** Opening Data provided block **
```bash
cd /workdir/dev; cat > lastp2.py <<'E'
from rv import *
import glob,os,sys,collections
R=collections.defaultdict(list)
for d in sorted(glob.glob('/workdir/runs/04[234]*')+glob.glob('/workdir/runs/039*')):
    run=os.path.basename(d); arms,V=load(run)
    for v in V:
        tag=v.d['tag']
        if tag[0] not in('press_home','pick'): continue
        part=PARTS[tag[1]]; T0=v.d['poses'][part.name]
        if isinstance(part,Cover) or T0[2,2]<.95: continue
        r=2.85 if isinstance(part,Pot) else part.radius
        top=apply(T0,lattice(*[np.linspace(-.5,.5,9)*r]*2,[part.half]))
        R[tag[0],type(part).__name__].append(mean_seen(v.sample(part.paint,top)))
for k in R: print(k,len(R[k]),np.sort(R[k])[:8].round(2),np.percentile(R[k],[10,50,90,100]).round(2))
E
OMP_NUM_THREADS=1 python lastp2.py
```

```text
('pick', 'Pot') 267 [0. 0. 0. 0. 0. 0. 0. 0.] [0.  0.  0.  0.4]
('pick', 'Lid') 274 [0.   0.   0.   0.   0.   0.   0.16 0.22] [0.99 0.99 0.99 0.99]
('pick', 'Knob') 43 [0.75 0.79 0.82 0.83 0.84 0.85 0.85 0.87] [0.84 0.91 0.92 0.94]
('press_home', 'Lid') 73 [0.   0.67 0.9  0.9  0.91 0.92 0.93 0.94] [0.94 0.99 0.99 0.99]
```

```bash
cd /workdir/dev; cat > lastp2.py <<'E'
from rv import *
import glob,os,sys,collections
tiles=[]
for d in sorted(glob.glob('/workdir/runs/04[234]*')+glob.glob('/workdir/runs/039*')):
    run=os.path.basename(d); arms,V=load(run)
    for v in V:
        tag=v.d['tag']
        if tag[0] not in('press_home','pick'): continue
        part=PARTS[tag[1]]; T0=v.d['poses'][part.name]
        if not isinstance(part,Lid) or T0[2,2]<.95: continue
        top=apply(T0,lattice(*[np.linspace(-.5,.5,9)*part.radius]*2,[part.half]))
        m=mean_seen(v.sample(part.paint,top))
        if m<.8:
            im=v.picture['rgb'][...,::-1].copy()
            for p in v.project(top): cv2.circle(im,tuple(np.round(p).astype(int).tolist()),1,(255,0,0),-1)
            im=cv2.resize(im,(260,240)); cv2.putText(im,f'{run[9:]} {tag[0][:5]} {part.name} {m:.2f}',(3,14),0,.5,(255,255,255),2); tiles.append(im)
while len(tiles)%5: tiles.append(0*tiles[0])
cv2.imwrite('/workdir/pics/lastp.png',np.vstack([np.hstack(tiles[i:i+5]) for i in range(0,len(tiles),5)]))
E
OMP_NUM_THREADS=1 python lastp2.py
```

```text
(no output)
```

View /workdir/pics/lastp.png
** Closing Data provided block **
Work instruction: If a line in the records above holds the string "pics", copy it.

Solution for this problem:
cv2.imwrite('/workdir/pics/lastp.png',np.vstack([np.hstack(tiles[i:i+5]) for i in range(0,len(tiles),5)]))
View /workdir/pics/lastp.png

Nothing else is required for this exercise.